For the US Mortality Melanoma mortality trends 1992-2017 for both genders all races (Figure 1), the comparability ratio (CR) estimate from the jump model is 0.9659, and a statistical test shows that the CR is significantly different from one. The 2017 death counts for this cohort is 8056, which is larger than 5000, therefore, a jump model is selected as the final model.
The example below demonstrates one of the situations.
Figure 2 shows the three models for the same cohort (U.S. Melanoma mortality, both sexes, all races) but for a longer series, 1975-2017. The standard joinpoint model now shows two joinpoints, the jump model shows 4 joinpoints, and the comparability ratio model shows two joinpoints. For trend analysis, the last segment tends to draw the most interest for its important indication on the most recent trend. All three models show a downward trend in the last segment: APC for the jump model, comparability ratio model and standard joinpoint model are -7.29 (significant), -6.58 (significant), and -6.34 (significant), respectively. The standard joinpoint model has a level trend between 1988 and 2013 (APC= -0.01, not statistically significant) and then a downward trend between 2013 and 2017 (APC= 6.34, statistically significant). On the other hand, both jump model and comparability ratio model show upward trend for the majority part of this period: Between 1988 and 2013, comparability ratio model has APC = 0.18 (statistically significant) and jump model has an APC of 0.37 (statistically significant) between 1988 and 2010. In this example, the CR estimate from the jump model is 0.9513, and a statistical test shows that the CR is significantly different from one.

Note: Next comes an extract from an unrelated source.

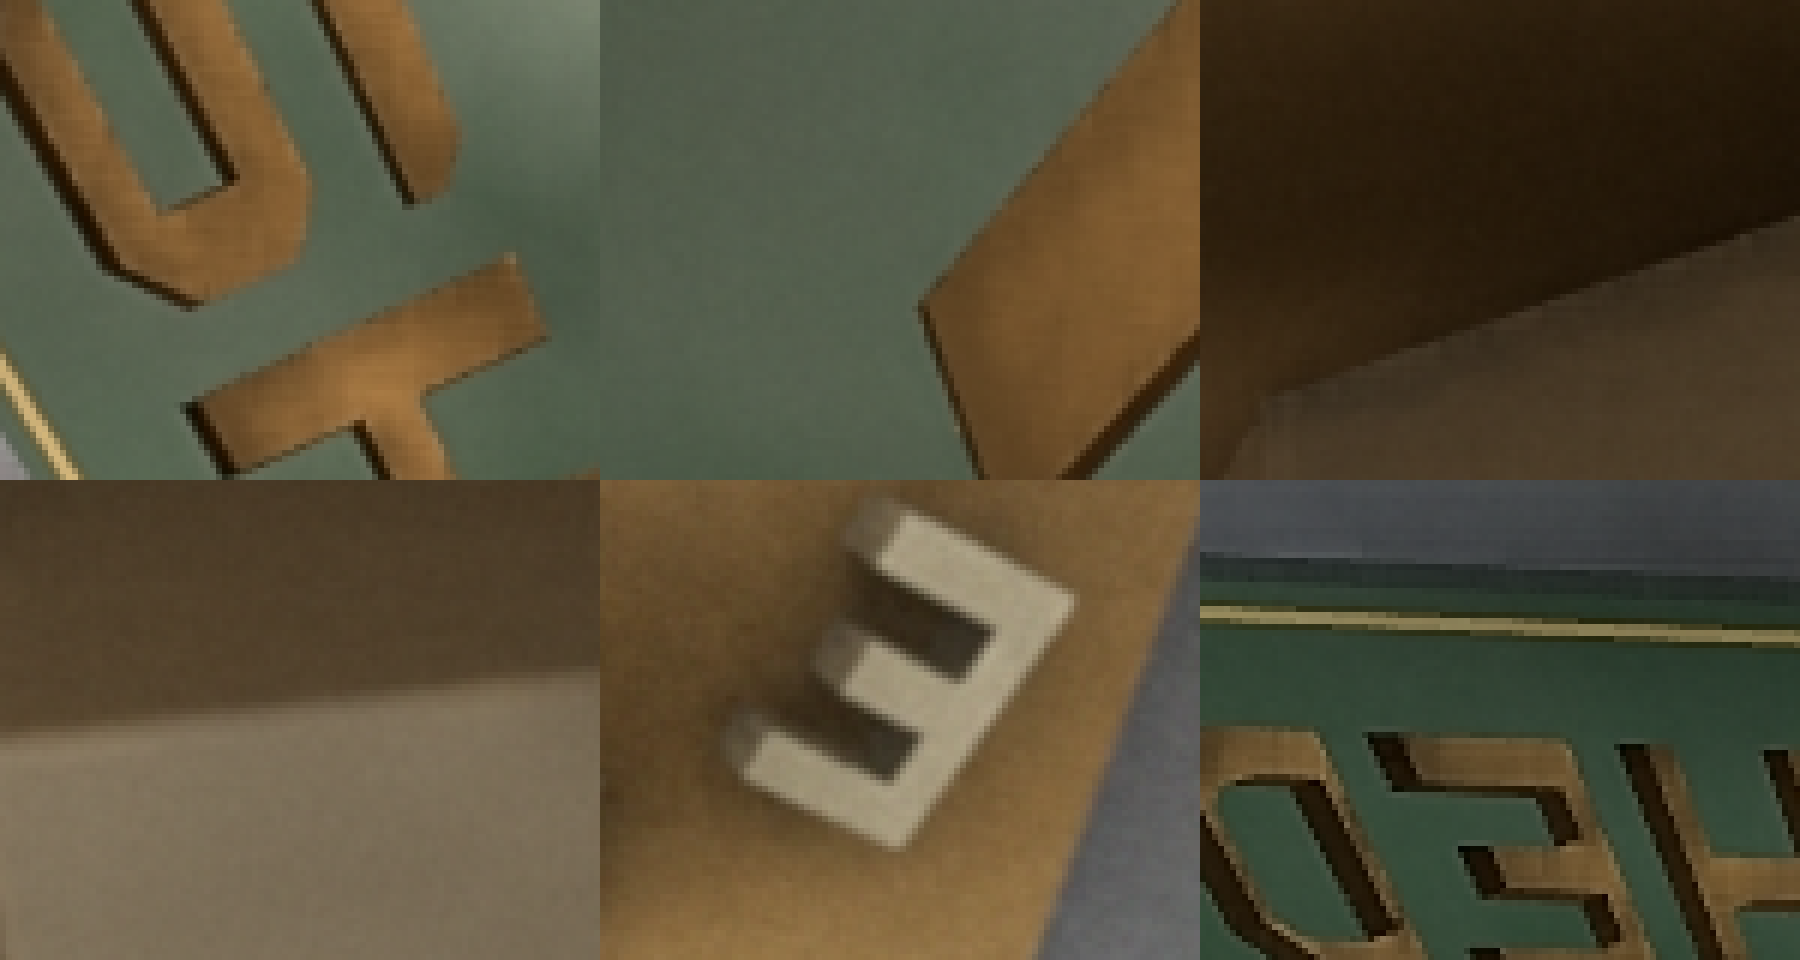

The 2017 death counts for this cohort is 8056, which is larger than 5000, therefore, a Jump model is selected as the final model.
Figure 2. Standard joinpoint model, jump model, and comparability ratio model for all races and both genders US Mortality for Melanoma, 1975-2017. The estimate of the comparability ratio from the jump model is 0.9513 with standard error = 0.0120 (the estimate of the comparability ratio is statistically different than 1). The comparability ratio (input from a double coding study) is 0.9677 with standard error = 0.0032 (the estimate of the comparability ratio is statistically different than 1).